Give Ed Kennedy the Posthumous Pulitzer He Deserves
Next week a man may get honored for a story that destroyed his career, but elated a nation: the story of German surrender in World War II.

For the gaunt, intense Kennedy, it became the scoop from Hell. Allied headquarters stripped away his press credentials, denounced him personally for defying the rules, and banished him to New York, where the AP fired him. Meanwhile, 54 rival reporters who had abided by the news embargo signed a statement branding Kennedy a double-crosser. The label lingered. In 1960, Walter Cronkite of CBS, a former United Press war correspondent, refused to stand when Kennedy offered his hand, according to a journalist who witnessed the encounter.
Kennedy tried for years to repair his damaged reputation, publishing a lengthy self-defense in the Atlantic ("I'd Do It Again," August 1948.) Among other points, Kennedy argued that Ike had not ordered the blackout for legitimate reasons of military security. He had done so for political reasons that did not justify censorship. Soviet dictator Josef Stalin wanted to stage a second surrender ceremony in Berlin - to sell the illusion that the Nazis had surrendered first to the Soviets. He did not want his propaganda ceremony overshadowed by news of the authentic surrender in Reims. Eisenhower's news blackout was intended to appease an increasingly truculent and distrustful ally. Documents in the National Archives bear this out. But the Atlantic article did not put Kennedy's career back on track. This former star of international journalism spent the rest of his life in small-town-newspaper exile, brooding and embittered. He died in Monterey, CA in 1963 after stepping from a bar into the path of an oncoming sedan.
Now scroll ahead 50 years to the present day: Ed Kennedy has been nominated for a Pulitzer Prize, honoring him in death for the decision that undid him in life. Dozens of journalists have joined the cause, petitioning the Pulitzer board on Kennedy's behalf. Kennedy's rehabilitation began last year with publication of memoirs that had sat for years in a box in his daughter's attic. After being invited to write the forward to Ed Kennedy's War, Associated Press CEO Tom Curley was moved to issue a public apology for Kennedy's firing. Publicity from that apology inspired the Pulitzer drive, and the board is set to announce this year's winners on April 15.

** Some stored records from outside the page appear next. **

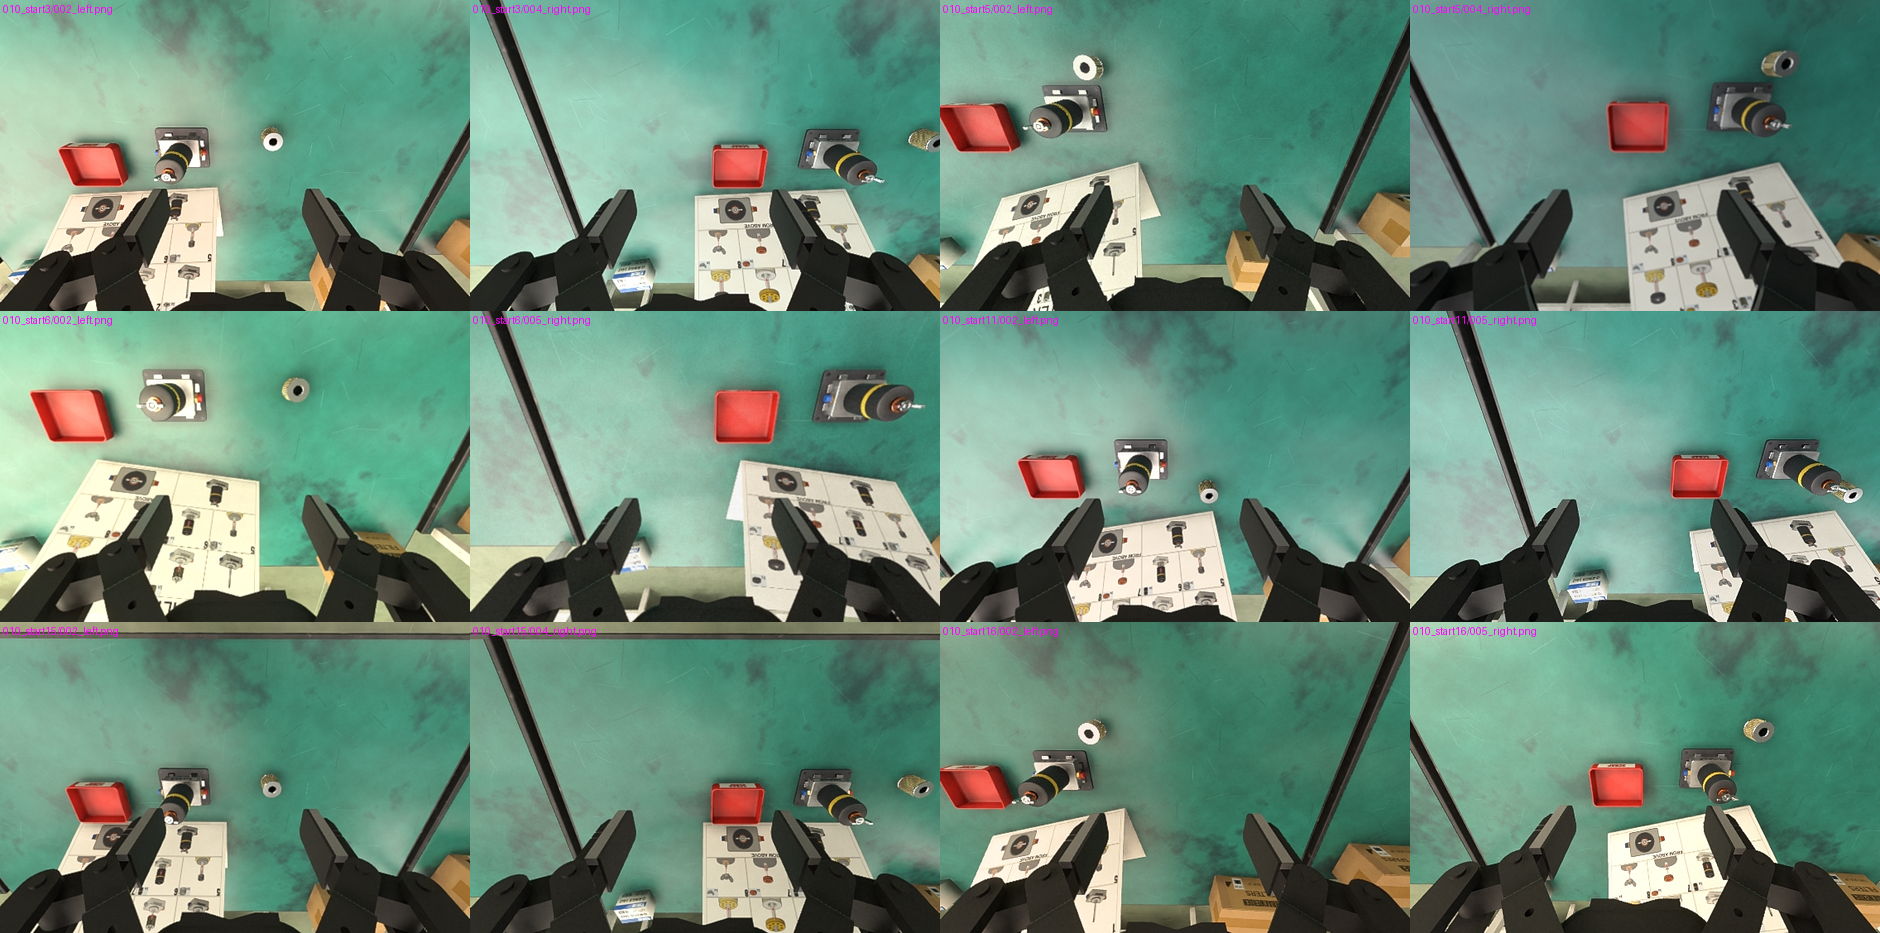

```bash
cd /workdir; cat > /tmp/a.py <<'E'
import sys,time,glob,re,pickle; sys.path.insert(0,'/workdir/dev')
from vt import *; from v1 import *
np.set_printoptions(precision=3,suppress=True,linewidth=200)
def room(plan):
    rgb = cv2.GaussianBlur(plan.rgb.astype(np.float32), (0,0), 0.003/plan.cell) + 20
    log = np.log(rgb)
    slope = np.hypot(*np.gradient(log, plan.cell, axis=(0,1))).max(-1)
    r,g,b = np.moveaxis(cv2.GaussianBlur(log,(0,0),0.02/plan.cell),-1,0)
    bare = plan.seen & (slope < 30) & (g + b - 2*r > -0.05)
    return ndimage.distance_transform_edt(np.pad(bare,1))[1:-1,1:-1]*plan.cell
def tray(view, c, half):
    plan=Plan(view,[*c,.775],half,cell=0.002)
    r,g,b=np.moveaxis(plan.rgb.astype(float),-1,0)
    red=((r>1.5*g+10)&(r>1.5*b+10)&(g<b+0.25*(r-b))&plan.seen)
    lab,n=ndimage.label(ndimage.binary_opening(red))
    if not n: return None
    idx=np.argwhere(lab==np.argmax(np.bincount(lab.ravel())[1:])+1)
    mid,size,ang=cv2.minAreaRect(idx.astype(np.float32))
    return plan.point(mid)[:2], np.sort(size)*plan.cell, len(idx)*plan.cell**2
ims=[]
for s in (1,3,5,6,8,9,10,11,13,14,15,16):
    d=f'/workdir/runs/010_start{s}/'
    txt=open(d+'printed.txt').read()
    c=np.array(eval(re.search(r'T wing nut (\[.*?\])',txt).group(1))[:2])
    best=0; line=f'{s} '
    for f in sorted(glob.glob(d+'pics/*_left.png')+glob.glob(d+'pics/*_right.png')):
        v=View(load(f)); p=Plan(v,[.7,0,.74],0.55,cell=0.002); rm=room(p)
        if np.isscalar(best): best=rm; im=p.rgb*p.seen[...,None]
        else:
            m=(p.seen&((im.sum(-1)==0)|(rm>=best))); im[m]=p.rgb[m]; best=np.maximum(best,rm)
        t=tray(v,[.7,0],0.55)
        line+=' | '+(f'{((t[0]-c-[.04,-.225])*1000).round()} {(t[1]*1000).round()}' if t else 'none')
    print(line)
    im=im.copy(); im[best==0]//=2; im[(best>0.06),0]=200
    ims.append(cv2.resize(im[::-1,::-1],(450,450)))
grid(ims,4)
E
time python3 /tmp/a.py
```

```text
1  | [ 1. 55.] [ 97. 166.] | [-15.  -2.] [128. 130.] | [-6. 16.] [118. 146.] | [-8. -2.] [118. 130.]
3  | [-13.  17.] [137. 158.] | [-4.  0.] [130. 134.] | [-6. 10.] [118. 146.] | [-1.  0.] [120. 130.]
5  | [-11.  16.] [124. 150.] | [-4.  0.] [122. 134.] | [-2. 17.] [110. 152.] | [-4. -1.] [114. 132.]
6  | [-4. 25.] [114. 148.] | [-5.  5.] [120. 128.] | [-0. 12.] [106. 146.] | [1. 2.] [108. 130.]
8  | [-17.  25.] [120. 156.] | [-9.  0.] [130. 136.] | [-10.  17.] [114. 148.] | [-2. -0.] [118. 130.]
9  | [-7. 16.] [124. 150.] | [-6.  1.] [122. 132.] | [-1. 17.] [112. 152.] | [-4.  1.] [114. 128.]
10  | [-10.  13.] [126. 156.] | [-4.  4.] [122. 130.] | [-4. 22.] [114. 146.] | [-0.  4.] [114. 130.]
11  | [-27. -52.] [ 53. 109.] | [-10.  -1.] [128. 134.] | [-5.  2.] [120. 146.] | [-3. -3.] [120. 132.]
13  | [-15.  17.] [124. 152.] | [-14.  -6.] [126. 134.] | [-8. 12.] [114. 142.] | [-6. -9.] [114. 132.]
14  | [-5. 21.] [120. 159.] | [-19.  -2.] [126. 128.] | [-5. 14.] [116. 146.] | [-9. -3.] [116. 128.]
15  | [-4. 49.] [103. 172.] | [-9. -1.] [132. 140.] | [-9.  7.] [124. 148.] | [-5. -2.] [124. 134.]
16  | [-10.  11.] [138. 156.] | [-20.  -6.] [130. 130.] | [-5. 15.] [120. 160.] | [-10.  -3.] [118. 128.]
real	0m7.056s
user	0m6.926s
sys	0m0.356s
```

The Pulitzer board has bestowed posthumous awards in the past, all in music, so Kennedy appears eligible by precedent. Does he deserve this recognition? To answer that, one must first address a threshold question: Was breaking the news embargo ethically justifiable? War Department officials, and the journalists that Kennedy "scooped," said emphatically that it was not, and some recent commentators agree. Their case falls apart under scrutiny:
- Kennedy broke his word when he broke embargo. Actually, it was Eisenhower's command that broke the embargo. As Ike's Chief of Staff, Gen. Walter Bedell Smith acknowledged after the war, the Allies ordered German radio to broadcast news of the surrender repeatedly to ensure that German forces stood down. The Germans complied, and Kennedy filed his story only after learning of the German broadcasts. He told the senior censor that these broadcasts had nullified the embargo, and he was no longer pledged to honor it.
- Kennedy failed to inform his bosses that his dispatch broke the embargo. This is true, but he faced a Hobson's choice. Kennedy had dictated his story to the AP London bureau by phone. The London bureau then had to relay the story to New York headquarters for editing, using a trans-Atlantic cable minded by a military censor. Kennedy thus had two options. He could dictate the story without a warning to editors that it was unauthorized, and get it into print. Or he could include a note telling editors that he was breaking the embargo, ensuring that the censor could stop the dispatch. Kennedy made a difficult choice, but not a deceitful one.
- Kennedy betrayed his fellow correspondents by failing to inform them of his intentions in advance. Come on. Wire reporters are paid to be first. If he had stopped to confer with his nearly 60 rivals, not only would he have lost the scoop, but also might inadvertently have alerted the authorities, making it impossible for anyone to file the story.
The Pulitzer board has awarded special citations recognizing a journalists' body of work, not merely an article or series. The case for a Kennedy Pulitzer is stronger if one takes into account his entire career as a war correspondent, starting with the Spanish Civil War in 1937 and continuing through desperate battles in North Africa and Crete, the beachhead at Anzio, Italy, and the allied invasion of Southern France. Through it all, he butted heads continually with Army censors and PR officers who sought to keep journalists under tight control. In September 1944, Kennedy took a jeep and broke away from headquarters, driving from southern France toward Paris, eluding retreating German units, mapping areas that had fallen under control of the Resistance, and documenting a Nazi massacre of men, women, and children. He arrived in Paris only to have his credentials suspended for traveling without permission. Eric Sevareid, who covered the war for CBS, described Kennedy in his 1953 memoir as "one of the most rigidly honest, most unflaggingly objective journalists, who never ceased in his efforts to free the news . . . He did more to hold the military to the letter of the censorship rules . . . than any other journalist I know."